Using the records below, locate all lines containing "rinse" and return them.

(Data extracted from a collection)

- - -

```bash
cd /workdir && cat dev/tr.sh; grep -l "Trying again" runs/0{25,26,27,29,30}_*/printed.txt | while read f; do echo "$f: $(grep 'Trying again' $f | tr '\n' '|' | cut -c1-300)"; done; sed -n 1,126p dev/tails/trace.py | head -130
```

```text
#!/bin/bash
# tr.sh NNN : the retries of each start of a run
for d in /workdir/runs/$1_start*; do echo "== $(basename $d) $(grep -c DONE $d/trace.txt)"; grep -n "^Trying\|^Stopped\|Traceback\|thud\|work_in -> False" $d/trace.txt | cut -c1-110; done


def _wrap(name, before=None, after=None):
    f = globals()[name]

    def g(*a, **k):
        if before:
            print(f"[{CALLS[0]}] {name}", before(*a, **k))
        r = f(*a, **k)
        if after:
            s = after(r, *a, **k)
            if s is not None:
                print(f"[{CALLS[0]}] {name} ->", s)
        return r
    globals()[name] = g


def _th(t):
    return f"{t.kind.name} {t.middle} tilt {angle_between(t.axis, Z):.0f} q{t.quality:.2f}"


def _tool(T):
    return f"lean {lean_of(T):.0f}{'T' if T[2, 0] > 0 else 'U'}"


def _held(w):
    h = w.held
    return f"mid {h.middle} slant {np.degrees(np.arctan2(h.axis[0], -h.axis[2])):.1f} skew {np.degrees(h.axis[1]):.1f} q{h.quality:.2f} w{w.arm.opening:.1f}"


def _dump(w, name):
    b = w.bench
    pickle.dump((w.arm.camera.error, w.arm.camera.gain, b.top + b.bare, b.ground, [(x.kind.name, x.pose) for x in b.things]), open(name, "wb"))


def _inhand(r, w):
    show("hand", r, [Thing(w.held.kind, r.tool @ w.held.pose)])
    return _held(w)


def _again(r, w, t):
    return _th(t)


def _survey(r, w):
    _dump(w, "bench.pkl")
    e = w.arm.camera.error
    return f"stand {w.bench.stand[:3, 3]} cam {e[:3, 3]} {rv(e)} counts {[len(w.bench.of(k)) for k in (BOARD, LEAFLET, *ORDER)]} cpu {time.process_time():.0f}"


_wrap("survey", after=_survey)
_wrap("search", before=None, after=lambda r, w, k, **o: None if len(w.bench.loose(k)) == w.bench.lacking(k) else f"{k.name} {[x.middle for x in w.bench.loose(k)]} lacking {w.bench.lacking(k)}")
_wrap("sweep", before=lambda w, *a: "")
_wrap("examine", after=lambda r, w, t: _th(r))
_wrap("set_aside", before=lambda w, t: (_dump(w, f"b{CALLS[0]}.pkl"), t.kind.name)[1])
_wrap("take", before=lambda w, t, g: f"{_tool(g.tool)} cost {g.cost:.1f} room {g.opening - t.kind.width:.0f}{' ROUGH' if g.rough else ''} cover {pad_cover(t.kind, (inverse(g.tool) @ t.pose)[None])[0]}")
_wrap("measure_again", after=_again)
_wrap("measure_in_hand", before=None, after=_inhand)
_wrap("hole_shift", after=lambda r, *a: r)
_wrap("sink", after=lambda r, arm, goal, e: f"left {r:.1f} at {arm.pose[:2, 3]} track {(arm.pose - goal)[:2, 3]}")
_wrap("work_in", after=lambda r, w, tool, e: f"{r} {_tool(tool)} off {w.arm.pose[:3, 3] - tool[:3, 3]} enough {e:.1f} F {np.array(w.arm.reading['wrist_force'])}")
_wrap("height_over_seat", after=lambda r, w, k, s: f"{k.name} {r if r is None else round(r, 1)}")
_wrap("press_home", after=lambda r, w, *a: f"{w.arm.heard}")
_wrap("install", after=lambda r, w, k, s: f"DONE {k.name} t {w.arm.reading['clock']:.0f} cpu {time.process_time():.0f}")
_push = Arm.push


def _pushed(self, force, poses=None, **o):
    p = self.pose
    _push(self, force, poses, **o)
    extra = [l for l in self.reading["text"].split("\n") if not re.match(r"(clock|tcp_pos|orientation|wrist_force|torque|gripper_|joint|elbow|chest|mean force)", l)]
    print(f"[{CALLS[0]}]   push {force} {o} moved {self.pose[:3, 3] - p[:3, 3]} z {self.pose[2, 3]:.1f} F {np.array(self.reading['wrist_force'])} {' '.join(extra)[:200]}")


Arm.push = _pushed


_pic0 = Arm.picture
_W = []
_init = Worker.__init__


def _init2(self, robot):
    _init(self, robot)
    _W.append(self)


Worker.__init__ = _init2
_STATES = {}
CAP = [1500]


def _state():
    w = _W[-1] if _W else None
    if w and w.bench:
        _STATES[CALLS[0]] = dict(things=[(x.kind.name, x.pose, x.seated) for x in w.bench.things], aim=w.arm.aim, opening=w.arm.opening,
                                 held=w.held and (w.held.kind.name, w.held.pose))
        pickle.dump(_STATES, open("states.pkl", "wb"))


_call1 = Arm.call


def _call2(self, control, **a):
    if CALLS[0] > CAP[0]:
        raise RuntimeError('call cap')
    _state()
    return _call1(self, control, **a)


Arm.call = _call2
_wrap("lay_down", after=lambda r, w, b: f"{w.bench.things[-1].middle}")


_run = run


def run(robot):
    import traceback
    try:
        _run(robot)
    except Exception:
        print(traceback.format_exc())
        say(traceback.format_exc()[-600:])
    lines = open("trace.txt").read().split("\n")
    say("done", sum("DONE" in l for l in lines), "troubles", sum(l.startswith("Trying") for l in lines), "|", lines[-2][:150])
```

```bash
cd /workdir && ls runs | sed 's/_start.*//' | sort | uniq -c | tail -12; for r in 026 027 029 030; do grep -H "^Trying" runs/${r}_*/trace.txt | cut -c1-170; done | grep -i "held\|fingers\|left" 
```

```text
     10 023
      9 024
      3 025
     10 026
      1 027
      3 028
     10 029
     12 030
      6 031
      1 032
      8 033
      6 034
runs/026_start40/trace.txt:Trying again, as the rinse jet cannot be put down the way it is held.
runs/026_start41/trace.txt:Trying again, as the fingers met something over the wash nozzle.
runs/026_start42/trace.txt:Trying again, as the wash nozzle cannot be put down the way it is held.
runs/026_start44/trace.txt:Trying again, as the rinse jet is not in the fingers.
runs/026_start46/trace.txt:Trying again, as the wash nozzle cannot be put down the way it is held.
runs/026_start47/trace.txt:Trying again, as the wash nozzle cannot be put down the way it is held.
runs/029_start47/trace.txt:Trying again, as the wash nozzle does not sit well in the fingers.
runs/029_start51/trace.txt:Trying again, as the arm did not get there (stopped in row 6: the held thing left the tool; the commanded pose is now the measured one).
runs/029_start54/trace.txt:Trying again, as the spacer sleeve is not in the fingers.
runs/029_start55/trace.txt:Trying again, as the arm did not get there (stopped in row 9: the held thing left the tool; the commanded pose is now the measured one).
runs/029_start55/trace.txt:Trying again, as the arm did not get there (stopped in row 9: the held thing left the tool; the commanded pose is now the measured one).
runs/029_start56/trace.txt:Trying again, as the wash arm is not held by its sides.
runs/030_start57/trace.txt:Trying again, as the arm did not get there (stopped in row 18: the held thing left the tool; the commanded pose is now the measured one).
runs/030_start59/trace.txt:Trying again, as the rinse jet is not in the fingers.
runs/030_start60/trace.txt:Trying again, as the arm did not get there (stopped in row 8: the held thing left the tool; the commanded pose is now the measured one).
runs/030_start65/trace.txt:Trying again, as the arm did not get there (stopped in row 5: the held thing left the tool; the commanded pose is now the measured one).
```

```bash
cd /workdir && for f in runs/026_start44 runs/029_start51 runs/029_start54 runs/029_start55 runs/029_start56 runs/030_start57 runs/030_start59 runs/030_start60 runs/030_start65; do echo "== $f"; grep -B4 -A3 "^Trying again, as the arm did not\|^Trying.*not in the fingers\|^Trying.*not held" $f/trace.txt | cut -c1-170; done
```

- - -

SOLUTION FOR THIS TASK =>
runs/026_start40/trace.txt:Trying again, as the rinse jet cannot be put down the way it is held.
runs/026_start44/trace.txt:Trying again, as the rinse jet is not in the fingers.
runs/030_start59/trace.txt:Trying again, as the rinse jet is not in the fingers.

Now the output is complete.